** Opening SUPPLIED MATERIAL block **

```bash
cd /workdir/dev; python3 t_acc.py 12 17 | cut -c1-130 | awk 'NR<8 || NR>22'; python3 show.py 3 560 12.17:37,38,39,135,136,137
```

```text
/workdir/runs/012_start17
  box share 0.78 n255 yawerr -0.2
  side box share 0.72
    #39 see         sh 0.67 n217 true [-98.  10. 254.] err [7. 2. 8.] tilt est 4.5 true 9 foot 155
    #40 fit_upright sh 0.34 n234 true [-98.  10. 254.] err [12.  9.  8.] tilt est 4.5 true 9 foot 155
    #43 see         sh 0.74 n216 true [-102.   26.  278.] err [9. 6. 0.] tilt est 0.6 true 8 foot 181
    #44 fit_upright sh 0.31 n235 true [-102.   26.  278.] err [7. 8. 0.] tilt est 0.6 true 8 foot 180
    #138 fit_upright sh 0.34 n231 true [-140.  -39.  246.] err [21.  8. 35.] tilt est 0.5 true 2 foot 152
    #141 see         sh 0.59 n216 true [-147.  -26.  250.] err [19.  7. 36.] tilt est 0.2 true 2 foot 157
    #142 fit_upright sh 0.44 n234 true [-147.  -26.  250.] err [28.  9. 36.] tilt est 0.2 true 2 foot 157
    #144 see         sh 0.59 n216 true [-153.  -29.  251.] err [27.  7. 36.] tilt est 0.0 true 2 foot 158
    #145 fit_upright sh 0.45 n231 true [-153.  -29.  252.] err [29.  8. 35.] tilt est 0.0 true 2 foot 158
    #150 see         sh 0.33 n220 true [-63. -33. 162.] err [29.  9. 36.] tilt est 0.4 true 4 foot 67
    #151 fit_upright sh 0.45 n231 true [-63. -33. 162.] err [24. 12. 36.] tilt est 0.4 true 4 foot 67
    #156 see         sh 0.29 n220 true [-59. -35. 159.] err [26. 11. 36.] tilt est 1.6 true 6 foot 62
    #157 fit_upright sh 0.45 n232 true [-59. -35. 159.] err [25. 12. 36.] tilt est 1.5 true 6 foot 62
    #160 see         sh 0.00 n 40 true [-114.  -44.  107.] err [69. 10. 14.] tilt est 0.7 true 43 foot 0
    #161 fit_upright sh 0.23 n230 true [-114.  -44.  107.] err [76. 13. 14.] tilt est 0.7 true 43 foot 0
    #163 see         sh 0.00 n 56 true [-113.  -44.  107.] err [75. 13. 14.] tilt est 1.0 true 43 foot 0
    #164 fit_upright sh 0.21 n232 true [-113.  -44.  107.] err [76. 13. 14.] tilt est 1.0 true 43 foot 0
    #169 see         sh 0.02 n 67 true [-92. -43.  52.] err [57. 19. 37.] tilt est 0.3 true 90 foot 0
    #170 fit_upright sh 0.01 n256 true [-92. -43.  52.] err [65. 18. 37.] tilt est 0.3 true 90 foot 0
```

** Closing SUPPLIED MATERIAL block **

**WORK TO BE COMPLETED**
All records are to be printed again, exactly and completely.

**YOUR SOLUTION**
```bash
cd /workdir/dev; python3 t_acc.py 12 17 | cut -c1-130 | awk 'NR<8 || NR>22'; python3 show.py 3 560 12.17:37,38,39,135,136,137
```

```text
/workdir/runs/012_start17
  box share 0.78 n255 yawerr -0.2
  side box share 0.72
    #39 see         sh 0.67 n217 true [-98.  10. 254.] err [7. 2. 8.] tilt est 4.5 true 9 foot 155
    #40 fit_upright sh 0.34 n234 true [-98.  10. 254.] err [12.  9.  8.] tilt est 4.5 true 9 foot 155
    #43 see         sh 0.74 n216 true [-102.   26.  278.] err [9. 6. 0.] tilt est 0.6 true 8 foot 181
    #44 fit_upright sh 0.31 n235 true [-102.   26.  278.] err [7. 8. 0.] tilt est 0.6 true 8 foot 180
    #138 fit_upright sh 0.34 n231 true [-140.  -39.  246.] err [21.  8. 35.] tilt est 0.5 true 2 foot 152
    #141 see         sh 0.59 n216 true [-147.  -26.  250.] err [19.  7. 36.] tilt est 0.2 true 2 foot 157
    #142 fit_upright sh 0.44 n234 true [-147.  -26.  250.] err [28.  9. 36.] tilt est 0.2 true 2 foot 157
    #144 see         sh 0.59 n216 true [-153.  -29.  251.] err [27.  7. 36.] tilt est 0.0 true 2 foot 158
    #145 fit_upright sh 0.45 n231 true [-153.  -29.  252.] err [29.  8. 35.] tilt est 0.0 true 2 foot 158
    #150 see         sh 0.33 n220 true [-63. -33. 162.] err [29.  9. 36.] tilt est 0.4 true 4 foot 67
    #151 fit_upright sh 0.45 n231 true [-63. -33. 162.] err [24. 12. 36.] tilt est 0.4 true 4 foot 67
    #156 see         sh 0.29 n220 true [-59. -35. 159.] err [26. 11. 36.] tilt est 1.6 true 6 foot 62
    #157 fit_upright sh 0.45 n232 true [-59. -35. 159.] err [25. 12. 36.] tilt est 1.5 true 6 foot 62
    #160 see         sh 0.00 n 40 true [-114.  -44.  107.] err [69. 10. 14.] tilt est 0.7 true 43 foot 0
    #161 fit_upright sh 0.23 n230 true [-114.  -44.  107.] err [76. 13. 14.] tilt est 0.7 true 43 foot 0
    #163 see         sh 0.00 n 56 true [-113.  -44.  107.] err [75. 13. 14.] tilt est 1.0 true 43 foot 0
    #164 fit_upright sh 0.21 n232 true [-113.  -44.  107.] err [76. 13. 14.] tilt est 1.0 true 43 foot 0
    #169 see         sh 0.02 n 67 true [-92. -43.  52.] err [57. 19. 37.] tilt est 0.3 true 90 foot 0
    #170 fit_upright sh 0.01 n256 true [-92. -43.  52.] err [65. 18. 37.] tilt est 0.3 true 90 foot 0
```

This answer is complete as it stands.